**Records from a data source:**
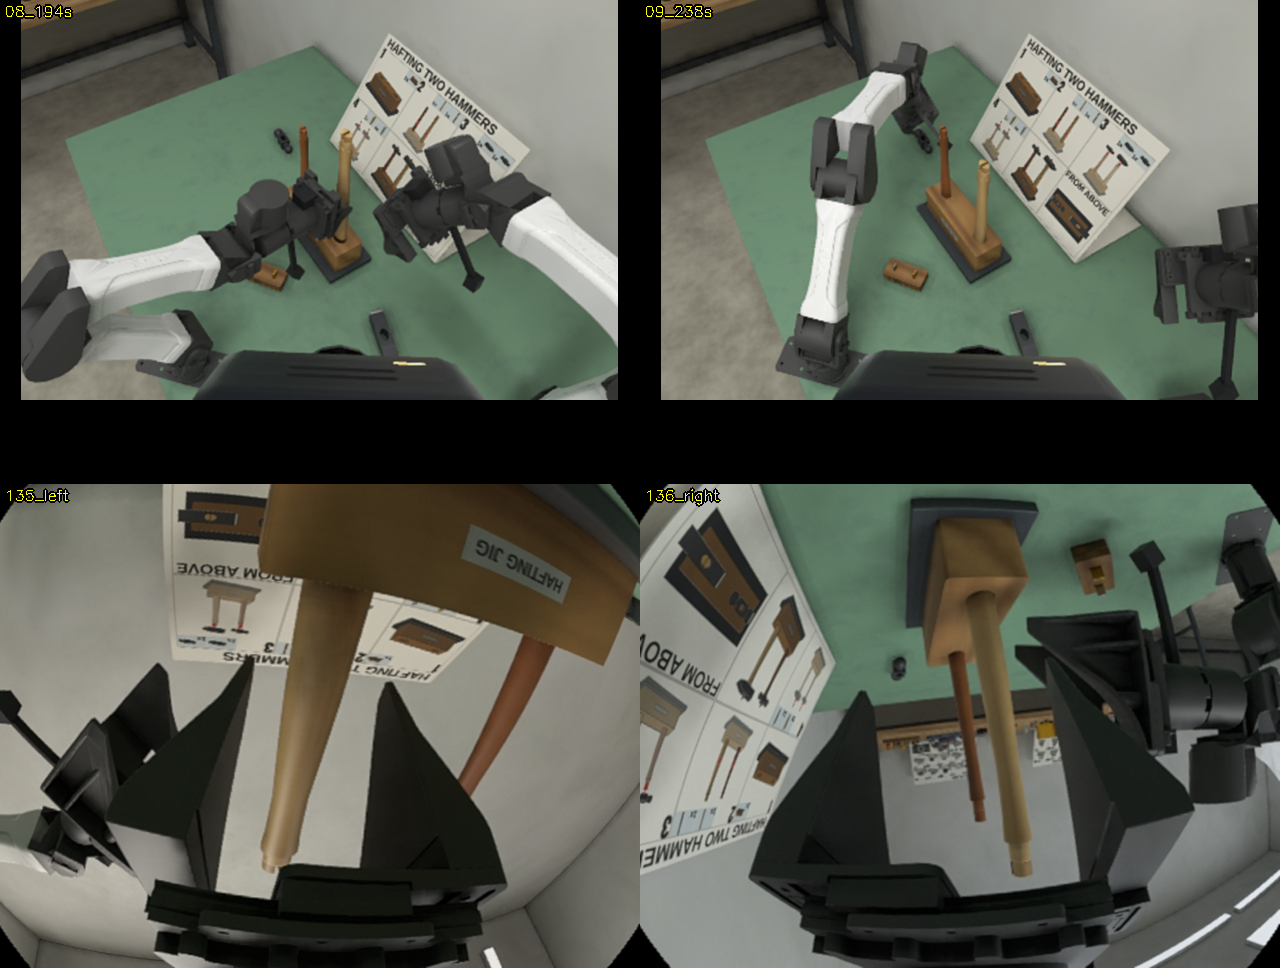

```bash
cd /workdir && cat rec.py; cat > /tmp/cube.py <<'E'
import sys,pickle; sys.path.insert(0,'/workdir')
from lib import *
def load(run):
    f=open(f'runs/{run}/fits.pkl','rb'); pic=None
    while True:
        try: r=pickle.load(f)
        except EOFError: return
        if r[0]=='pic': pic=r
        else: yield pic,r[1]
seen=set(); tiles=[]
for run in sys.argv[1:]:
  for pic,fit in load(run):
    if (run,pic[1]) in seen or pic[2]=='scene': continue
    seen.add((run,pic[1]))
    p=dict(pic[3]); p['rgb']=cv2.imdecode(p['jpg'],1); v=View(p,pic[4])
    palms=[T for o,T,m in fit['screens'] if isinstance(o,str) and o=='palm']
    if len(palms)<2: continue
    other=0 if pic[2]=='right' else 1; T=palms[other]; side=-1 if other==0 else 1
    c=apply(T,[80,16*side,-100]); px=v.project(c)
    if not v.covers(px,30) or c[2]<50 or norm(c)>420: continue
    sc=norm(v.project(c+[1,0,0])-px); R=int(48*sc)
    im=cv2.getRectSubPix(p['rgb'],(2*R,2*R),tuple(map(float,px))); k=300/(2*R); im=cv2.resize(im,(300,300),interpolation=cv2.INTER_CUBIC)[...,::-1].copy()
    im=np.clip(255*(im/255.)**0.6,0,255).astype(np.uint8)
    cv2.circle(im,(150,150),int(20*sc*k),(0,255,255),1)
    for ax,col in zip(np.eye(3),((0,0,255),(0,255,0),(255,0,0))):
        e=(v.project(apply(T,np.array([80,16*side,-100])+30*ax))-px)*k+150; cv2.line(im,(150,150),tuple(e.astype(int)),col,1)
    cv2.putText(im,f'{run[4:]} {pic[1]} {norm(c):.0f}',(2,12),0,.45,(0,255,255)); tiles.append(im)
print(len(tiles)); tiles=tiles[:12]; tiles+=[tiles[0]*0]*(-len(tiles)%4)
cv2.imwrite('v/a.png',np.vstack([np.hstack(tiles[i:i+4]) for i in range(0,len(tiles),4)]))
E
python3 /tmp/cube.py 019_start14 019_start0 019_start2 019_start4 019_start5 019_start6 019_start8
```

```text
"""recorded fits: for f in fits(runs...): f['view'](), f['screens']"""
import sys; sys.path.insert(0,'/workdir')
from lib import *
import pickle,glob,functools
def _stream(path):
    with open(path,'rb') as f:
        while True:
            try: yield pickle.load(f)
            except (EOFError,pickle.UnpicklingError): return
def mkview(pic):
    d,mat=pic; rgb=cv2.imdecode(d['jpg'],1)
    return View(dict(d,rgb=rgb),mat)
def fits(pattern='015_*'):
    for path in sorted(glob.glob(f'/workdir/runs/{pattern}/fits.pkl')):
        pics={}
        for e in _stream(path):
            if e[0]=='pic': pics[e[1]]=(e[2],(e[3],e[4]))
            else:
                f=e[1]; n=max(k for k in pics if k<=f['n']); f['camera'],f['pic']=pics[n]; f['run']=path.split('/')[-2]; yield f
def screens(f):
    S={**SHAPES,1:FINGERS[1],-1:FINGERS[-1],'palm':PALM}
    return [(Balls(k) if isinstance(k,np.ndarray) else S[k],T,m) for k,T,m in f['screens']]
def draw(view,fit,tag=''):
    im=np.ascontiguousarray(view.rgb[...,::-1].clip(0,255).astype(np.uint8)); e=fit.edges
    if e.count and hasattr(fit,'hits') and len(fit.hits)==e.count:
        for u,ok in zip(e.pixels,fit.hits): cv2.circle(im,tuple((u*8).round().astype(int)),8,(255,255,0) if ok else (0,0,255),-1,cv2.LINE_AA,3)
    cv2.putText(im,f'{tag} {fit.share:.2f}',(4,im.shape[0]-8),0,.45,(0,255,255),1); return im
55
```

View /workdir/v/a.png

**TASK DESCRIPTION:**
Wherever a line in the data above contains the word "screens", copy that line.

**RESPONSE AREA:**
    palms=[T for o,T,m in fit['screens'] if isinstance(o,str) and o=='palm']
"""recorded fits: for f in fits(runs...): f['view'](), f['screens']"""
def screens(f):
    return [(Balls(k) if isinstance(k,np.ndarray) else S[k],T,m) for k,T,m in f['screens']]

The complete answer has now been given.